L. alba essential oil for antifungal screening was performed in vitro by disc diffusion method against S. cerevisiae, A. flavus, A. niger and C. albicans and showed mild to moderate activity (6). Essential oil of L. alba and two of its components (geranial and neral) are highly effective against production of aflatoxin B1 by A. flavus (32), presenting high activity against gram-positive bacteria with MIC of 0.300–0.630 mg/mL, mainly Staphylococcus aureus and Pseudomonas aeruginosa (4). In our study, it is clear that geranial and neral are the main components of L. alba essential oil being geranial the prime component. Shukla et al. (32) reported that geranial from L. alba caused 100% inhibition growth on 13 fungi among 17 tested; whereas, at the same concentration, the essential oil and neral component presented 100% of inhibition just on 9 and 2 fungal species, respectively. Thus, geranial seems to be the main fungicidal component of L. alba essential oil. The high geranial concentration of L. alba essential oil in our work may explain the good antifungal results and it is an alternative to synthetic fungicides such as Ketoconazole and Bifonazole on health, food and agriculture.
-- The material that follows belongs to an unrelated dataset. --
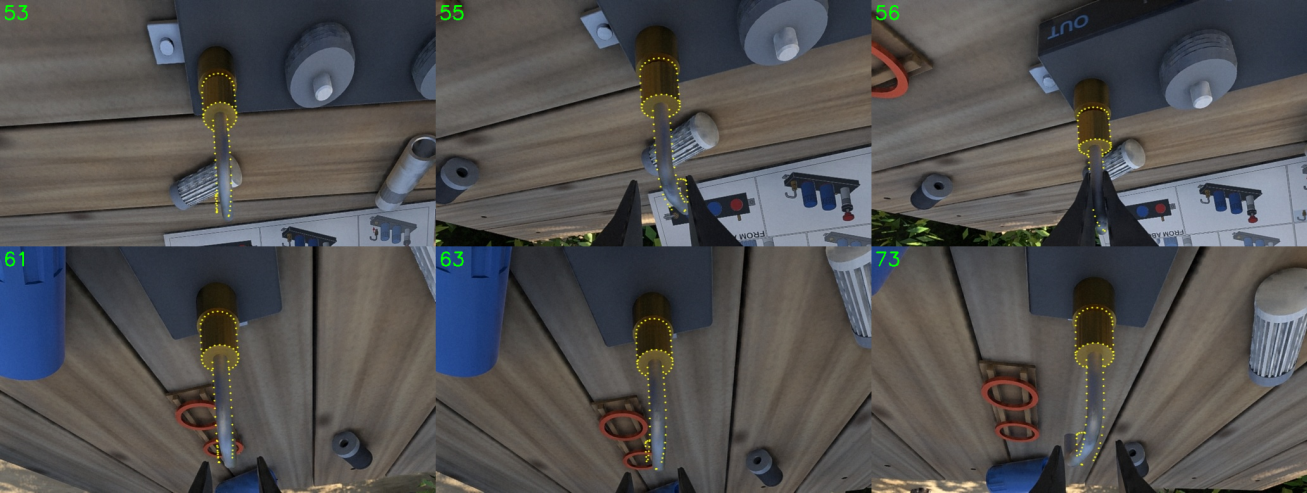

The development of applications for L. alba essential oil is still not well-explored. Rao et al. (31) reported antifungal activity against sugarcane pathogens and Lee et al. (21) and Park et al. (27) reported bioactivity of geranial and neral against phytopathogens and dermatophytes, but no reports were found about L. alba essential oil against T. viride. The results of the present study on the effectiveness of L. alba essential oil against micromycetal food poisoning, fungus, plant, animal and human pathogens showed excellent antifungal activity. The essential oil MIC described in the literature for T. viride was 1.4 μg/mL for Nepeta rtanjensis (16), 25 μL/mL for Salvia sclarea (13) and 0.42 μL/mL for Lippia gracilis (3). The results of our study show that L. alba essential oil is a fungicidal and fungistatic alternative to control T. viride. Geels et al. (15) reported that green moulds (Trichoderama, Aspergillus and Penicillium species) can occur on compost and/or casing layer causing mushroom production losses. In order to avoid green moulds, Benomyl (Benlate®), among other fungicides that have a broad spectrum systemic fungicide, is used against a large number of important fungal pathogens on Agaricus bisporus cultivation (14, 29). Prochloraz (Sporgon®) is another commonly used fungicide in mushroom cultivation; however, it is suggested that Prochloraz and Benomyl may cause side effects (33). In addition, in many countries there is no effective control of those substances, making it difficult to detect misuse of those substances. L. alba essential oil may be used as a potential alternative to synthetic fungicides mainly on organic cultivation such as mushroom cultivation or encapsulated with cyclodextrins in food biofilms according to Linde et al. (22). However, further studies are required to develop strategies for application on health, food and agriculture.

CONCLUSIONS

It was concluded that L. alba essential oil is classified as citral type according to the presence of main components, neral (33.32%) and geranial (50.94%). The essential oil of L. alba presents antifungal activity with MIC of 0.300–1.250 mg/mL and MFC of 0.600–1.250 mg/mL. The commercial fungicides Ketoconazole and Bifonazole show MIC in a range of 0.025–0.500 and 0.100–0.200 mg/mL and MFC in a range of 0.250–0.100 and 0.200–0.250 mg/mL, respectively. Geranial seems to be the main fungicidal component of L. alba essential oil. L. alba essential oil is a potential alternative to synthetic fungicides. However, further studies are required to develop strategies for application on health, food and agriculture.